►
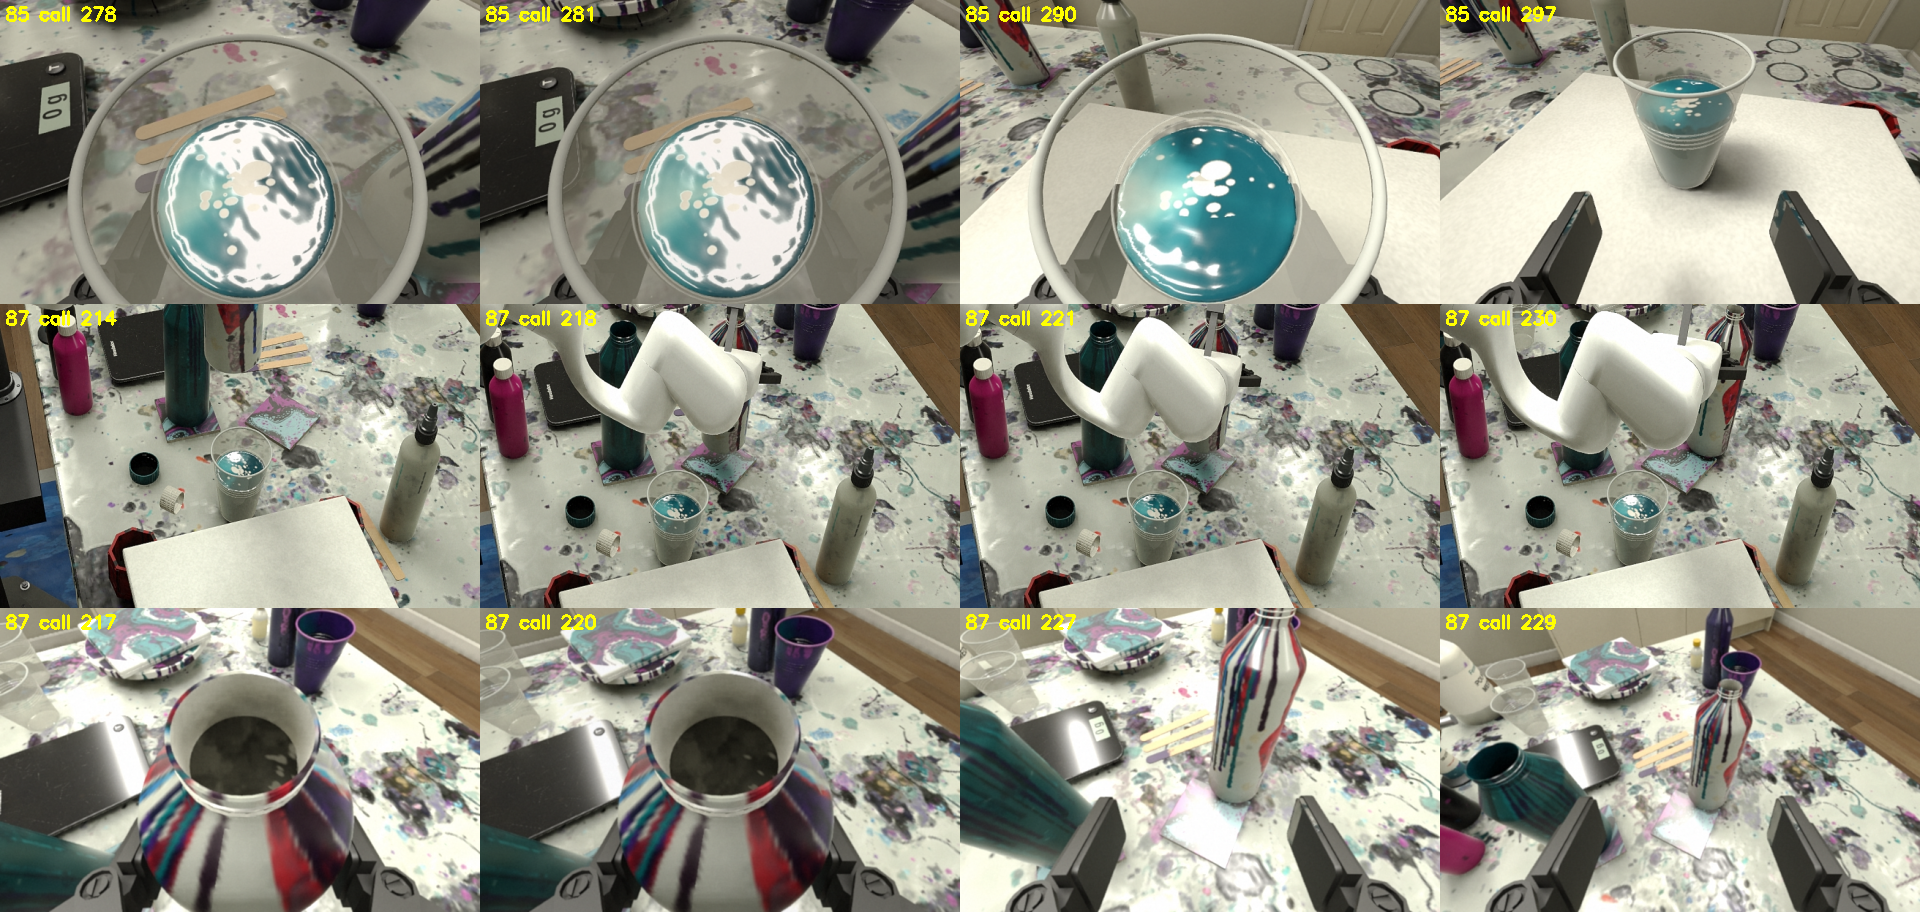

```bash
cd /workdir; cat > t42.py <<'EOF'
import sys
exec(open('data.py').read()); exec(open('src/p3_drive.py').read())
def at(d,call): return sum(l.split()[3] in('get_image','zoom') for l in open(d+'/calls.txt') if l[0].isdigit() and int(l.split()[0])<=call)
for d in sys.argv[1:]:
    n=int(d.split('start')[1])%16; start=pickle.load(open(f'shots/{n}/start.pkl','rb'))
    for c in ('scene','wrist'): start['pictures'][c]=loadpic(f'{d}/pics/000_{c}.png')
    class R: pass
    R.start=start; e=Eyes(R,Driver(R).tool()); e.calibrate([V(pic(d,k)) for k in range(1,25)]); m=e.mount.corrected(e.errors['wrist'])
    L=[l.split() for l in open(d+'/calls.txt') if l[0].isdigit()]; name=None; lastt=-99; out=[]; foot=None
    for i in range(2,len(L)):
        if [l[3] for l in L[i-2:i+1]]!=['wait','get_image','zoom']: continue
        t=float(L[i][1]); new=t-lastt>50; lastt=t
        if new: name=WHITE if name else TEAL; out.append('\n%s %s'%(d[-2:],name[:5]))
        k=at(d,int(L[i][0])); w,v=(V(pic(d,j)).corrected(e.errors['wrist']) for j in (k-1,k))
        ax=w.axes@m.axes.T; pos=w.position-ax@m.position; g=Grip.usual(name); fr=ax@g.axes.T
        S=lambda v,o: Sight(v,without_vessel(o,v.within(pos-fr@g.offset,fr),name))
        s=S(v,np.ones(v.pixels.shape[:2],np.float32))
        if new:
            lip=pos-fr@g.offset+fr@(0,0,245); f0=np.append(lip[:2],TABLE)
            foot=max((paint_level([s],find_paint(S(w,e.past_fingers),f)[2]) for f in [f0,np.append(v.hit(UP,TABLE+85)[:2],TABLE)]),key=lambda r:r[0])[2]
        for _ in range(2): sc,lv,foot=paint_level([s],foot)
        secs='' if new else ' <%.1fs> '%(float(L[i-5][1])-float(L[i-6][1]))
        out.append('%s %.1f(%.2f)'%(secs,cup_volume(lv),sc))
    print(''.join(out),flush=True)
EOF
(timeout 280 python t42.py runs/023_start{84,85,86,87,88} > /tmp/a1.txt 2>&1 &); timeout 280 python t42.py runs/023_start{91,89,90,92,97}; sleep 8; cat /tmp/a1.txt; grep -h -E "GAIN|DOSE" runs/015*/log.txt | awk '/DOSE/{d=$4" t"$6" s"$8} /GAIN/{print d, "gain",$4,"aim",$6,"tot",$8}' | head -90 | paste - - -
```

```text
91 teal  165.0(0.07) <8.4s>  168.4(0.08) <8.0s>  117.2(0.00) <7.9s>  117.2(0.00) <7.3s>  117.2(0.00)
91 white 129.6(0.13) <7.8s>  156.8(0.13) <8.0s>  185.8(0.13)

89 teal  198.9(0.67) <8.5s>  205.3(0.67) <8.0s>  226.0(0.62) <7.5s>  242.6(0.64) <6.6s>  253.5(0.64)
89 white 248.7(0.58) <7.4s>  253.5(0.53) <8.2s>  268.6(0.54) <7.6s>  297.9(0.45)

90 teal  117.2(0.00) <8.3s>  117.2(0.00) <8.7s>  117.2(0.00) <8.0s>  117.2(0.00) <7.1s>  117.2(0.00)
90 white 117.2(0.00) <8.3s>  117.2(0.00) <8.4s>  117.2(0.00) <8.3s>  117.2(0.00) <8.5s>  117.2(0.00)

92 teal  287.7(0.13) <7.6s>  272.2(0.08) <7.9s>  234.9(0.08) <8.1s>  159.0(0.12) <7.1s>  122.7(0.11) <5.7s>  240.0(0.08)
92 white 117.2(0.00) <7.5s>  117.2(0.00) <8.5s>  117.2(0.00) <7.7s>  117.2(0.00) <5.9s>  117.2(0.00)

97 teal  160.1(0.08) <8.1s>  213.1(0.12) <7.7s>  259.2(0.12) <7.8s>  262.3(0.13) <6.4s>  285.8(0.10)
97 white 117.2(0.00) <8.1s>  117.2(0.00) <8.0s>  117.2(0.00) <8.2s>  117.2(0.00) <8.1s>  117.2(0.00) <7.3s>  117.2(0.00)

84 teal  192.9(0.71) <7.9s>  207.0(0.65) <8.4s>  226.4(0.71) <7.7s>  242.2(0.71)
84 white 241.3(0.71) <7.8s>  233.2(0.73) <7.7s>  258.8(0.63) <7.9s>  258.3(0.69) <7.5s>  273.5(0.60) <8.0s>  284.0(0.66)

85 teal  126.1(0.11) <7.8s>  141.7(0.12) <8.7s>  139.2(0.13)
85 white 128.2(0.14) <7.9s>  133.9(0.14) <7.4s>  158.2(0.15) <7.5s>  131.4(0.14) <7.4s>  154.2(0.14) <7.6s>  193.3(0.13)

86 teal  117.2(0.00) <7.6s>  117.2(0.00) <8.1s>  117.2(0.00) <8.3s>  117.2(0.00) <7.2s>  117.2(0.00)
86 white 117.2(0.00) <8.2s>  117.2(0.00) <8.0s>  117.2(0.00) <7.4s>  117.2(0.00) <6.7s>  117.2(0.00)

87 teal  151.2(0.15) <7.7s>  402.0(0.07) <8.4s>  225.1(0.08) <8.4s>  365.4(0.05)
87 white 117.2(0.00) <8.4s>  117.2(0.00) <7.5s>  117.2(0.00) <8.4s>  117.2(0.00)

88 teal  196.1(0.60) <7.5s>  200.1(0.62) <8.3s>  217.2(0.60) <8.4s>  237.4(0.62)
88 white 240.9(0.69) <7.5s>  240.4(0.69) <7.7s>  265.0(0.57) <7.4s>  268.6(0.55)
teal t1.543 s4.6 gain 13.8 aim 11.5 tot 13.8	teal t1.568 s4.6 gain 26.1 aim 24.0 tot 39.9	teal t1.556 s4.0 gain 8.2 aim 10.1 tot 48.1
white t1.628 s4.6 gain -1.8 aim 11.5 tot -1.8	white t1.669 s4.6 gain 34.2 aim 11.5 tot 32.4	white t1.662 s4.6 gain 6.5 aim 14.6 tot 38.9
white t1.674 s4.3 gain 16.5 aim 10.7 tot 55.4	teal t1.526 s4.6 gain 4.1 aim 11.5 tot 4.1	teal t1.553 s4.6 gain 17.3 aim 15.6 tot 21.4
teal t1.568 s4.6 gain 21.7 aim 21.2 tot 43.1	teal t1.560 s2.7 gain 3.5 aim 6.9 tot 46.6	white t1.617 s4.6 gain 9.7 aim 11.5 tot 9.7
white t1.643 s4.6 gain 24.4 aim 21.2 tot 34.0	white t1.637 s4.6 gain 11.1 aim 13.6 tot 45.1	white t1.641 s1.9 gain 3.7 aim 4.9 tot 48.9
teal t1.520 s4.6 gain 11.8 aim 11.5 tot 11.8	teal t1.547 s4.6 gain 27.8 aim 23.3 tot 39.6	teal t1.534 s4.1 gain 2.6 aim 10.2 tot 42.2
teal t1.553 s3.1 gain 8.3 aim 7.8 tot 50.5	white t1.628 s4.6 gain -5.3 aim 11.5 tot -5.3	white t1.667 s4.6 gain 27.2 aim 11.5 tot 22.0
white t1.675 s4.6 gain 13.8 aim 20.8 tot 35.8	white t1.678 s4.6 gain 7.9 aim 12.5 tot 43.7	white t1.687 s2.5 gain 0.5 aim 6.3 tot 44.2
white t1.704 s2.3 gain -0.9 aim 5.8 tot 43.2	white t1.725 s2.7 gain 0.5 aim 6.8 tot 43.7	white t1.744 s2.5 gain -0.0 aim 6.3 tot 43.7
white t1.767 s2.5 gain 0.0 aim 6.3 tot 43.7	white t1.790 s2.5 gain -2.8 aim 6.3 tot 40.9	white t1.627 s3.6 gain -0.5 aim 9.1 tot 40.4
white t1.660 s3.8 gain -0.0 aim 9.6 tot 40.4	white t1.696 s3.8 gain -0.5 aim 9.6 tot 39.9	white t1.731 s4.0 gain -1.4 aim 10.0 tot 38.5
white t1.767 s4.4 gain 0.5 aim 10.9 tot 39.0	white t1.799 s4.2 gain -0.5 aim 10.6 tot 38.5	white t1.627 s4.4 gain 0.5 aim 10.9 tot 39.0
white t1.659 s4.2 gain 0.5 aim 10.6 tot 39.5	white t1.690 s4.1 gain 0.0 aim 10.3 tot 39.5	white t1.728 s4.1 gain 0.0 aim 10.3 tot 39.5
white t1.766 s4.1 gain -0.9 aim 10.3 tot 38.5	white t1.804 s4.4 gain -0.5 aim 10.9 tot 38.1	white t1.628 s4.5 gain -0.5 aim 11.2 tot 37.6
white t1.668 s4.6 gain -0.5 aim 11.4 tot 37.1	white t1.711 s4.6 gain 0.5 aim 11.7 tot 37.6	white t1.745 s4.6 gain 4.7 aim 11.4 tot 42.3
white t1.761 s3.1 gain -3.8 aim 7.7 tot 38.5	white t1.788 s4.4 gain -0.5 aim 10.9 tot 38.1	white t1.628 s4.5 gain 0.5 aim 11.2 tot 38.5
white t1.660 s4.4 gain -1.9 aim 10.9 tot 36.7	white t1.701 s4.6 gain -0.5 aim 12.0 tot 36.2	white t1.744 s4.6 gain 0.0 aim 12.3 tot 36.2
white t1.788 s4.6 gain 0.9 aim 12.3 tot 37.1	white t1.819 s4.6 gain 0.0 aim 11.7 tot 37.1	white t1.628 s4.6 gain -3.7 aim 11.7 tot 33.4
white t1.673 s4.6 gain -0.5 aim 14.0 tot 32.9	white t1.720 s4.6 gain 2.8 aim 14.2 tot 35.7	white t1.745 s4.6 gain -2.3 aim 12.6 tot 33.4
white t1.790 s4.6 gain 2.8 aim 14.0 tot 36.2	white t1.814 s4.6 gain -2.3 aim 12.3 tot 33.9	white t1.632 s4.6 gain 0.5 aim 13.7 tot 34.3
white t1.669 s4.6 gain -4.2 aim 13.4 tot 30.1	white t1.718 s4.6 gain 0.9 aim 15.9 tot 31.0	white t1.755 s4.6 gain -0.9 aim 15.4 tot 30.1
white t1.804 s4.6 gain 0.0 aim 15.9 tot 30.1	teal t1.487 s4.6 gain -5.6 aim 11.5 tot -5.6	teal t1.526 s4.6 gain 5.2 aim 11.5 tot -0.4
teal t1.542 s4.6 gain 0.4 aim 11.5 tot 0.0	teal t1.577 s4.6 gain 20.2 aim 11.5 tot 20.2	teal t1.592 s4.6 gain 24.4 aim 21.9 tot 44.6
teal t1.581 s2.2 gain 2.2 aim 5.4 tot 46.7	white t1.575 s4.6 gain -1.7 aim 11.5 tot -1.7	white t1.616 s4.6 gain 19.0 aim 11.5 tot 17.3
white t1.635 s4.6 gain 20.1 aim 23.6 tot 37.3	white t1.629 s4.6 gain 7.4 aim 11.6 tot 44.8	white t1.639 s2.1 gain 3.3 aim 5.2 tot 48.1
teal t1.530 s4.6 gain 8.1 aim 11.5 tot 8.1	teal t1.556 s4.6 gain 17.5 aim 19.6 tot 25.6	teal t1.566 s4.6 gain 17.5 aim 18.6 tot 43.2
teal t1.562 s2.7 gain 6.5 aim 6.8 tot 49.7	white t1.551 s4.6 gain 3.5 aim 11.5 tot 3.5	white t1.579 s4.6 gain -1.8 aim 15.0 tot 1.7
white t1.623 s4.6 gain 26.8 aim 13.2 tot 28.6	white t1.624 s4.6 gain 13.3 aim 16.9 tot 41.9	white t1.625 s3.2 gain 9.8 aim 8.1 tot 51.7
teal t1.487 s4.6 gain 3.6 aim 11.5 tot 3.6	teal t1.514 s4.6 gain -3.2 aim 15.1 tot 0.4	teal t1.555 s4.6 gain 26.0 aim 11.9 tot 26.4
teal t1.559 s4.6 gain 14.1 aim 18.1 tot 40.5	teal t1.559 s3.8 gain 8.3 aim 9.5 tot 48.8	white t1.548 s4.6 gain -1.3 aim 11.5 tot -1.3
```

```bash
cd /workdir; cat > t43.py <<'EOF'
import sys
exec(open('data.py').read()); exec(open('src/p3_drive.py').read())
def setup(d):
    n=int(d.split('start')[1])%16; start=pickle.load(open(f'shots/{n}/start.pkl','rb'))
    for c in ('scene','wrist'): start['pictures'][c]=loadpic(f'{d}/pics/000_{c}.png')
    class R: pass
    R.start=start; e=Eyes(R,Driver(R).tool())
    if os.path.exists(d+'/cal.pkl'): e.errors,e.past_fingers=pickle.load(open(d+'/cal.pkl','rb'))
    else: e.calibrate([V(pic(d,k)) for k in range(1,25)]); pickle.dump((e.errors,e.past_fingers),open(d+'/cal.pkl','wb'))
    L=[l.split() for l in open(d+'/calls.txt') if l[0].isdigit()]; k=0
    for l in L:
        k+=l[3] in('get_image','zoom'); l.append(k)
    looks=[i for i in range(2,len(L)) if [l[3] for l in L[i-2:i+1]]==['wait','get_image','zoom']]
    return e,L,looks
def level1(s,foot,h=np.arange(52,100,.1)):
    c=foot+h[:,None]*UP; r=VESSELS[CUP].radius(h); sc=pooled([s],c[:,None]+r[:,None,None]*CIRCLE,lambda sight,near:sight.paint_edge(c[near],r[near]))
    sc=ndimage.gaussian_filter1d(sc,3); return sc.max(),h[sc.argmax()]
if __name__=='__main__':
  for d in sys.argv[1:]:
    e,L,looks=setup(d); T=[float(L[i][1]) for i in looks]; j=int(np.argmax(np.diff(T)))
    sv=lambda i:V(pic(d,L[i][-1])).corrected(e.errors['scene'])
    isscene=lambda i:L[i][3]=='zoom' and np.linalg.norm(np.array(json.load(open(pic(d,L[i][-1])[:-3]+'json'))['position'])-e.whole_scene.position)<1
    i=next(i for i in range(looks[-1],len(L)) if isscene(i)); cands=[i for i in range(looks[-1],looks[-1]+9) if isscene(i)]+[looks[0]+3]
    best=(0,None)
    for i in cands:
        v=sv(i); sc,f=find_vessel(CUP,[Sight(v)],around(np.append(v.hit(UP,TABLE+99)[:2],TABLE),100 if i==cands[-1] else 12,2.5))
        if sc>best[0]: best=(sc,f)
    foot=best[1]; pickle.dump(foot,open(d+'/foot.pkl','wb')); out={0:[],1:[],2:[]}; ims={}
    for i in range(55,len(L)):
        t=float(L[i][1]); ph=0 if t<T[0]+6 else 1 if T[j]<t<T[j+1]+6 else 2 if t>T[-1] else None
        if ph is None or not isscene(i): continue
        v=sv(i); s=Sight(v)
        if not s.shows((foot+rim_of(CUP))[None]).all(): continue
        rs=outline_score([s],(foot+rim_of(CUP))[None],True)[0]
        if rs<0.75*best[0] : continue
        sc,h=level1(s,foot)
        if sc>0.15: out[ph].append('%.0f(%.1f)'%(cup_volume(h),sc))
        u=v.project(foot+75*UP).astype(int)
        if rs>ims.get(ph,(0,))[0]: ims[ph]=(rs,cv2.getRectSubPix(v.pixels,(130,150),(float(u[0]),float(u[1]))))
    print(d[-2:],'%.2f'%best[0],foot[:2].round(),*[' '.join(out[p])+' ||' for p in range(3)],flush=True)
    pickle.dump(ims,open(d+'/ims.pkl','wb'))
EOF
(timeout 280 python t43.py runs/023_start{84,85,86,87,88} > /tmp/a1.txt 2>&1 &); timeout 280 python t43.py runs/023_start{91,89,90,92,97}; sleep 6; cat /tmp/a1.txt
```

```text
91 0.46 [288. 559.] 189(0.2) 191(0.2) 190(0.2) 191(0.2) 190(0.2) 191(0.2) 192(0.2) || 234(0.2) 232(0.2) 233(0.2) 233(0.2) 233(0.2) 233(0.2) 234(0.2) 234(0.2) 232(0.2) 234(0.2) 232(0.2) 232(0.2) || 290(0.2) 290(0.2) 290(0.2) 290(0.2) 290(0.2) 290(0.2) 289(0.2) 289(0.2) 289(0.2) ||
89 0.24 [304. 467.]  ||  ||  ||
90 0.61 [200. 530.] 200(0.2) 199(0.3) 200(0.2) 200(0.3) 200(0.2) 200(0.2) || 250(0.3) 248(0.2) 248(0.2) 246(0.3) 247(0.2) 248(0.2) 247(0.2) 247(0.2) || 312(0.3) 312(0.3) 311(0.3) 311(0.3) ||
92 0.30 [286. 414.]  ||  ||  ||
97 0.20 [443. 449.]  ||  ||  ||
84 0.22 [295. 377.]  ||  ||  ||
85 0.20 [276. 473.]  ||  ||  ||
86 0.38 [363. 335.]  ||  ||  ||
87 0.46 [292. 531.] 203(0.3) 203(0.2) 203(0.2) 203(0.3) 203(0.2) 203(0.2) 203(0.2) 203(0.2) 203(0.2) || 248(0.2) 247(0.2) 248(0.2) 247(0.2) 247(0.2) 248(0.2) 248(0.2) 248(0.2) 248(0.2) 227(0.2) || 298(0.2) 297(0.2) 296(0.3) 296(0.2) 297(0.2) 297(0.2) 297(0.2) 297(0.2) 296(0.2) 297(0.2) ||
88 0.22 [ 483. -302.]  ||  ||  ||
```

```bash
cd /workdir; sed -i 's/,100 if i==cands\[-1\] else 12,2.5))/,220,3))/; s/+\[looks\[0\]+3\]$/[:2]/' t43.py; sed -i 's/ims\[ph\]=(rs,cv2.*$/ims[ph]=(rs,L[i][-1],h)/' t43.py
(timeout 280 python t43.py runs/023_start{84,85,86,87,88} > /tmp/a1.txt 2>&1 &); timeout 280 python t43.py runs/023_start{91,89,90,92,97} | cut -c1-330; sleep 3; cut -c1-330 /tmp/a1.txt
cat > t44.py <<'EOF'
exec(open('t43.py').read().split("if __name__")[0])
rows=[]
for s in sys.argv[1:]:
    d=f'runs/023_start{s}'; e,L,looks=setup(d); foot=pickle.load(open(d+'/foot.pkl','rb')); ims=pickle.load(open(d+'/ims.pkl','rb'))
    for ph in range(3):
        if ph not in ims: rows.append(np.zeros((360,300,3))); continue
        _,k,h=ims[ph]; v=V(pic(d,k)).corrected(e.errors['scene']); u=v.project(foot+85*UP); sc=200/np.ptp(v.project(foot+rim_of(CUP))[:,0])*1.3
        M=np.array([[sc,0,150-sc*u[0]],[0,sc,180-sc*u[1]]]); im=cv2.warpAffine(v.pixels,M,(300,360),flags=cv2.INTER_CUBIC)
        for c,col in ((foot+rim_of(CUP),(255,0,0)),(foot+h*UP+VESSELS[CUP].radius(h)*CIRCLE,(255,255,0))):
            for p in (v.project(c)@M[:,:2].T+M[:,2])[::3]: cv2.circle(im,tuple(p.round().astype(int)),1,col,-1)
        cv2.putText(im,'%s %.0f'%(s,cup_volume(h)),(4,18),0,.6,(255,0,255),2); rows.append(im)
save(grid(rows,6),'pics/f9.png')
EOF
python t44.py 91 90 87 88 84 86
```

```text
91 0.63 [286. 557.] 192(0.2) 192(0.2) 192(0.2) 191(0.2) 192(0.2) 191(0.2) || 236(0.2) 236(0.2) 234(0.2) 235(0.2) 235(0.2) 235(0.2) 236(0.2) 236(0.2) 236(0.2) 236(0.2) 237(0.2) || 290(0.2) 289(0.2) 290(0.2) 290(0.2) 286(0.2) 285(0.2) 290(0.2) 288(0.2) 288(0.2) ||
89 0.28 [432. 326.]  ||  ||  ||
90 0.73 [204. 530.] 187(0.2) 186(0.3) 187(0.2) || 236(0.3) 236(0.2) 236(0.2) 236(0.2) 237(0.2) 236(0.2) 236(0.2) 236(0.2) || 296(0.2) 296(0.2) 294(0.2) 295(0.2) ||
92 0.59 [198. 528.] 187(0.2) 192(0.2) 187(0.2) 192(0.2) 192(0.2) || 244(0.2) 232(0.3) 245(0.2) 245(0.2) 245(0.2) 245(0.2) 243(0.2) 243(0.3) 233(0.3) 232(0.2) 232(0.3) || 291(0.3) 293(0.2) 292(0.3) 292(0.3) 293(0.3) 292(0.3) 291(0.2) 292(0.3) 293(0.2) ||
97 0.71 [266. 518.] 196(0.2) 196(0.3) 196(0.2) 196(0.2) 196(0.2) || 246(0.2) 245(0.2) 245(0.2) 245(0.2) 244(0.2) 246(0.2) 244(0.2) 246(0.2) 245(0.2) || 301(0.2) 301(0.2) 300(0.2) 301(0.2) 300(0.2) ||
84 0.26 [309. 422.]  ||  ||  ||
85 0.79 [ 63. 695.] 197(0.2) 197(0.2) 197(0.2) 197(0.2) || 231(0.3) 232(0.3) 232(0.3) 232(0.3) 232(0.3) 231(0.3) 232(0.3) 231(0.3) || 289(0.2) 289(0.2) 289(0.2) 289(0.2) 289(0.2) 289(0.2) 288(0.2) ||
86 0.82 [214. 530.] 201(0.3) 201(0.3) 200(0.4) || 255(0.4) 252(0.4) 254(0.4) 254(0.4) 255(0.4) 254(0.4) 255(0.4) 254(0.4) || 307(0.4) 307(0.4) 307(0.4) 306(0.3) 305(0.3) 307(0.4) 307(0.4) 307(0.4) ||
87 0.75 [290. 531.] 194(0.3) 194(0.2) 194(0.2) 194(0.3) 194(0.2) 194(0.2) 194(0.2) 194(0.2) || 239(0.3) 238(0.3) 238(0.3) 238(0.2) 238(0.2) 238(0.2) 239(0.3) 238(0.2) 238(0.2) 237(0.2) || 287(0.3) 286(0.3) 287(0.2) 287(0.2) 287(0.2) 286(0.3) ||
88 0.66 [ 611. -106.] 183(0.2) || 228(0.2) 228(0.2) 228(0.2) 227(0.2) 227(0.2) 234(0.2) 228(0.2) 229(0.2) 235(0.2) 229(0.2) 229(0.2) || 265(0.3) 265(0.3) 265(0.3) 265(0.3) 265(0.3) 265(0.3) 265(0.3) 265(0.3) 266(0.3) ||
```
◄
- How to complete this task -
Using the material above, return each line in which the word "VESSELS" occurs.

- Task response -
    c=foot+h[:,None]*UP; r=VESSELS[CUP].radius(h); sc=pooled([s],c[:,None]+r[:,None,None]*CIRCLE,lambda sight,near:sight.paint_edge(c[near],r[near]))
        for c,col in ((foot+rim_of(CUP),(255,0,0)),(foot+h*UP+VESSELS[CUP].radius(h)*CIRCLE,(255,255,0))):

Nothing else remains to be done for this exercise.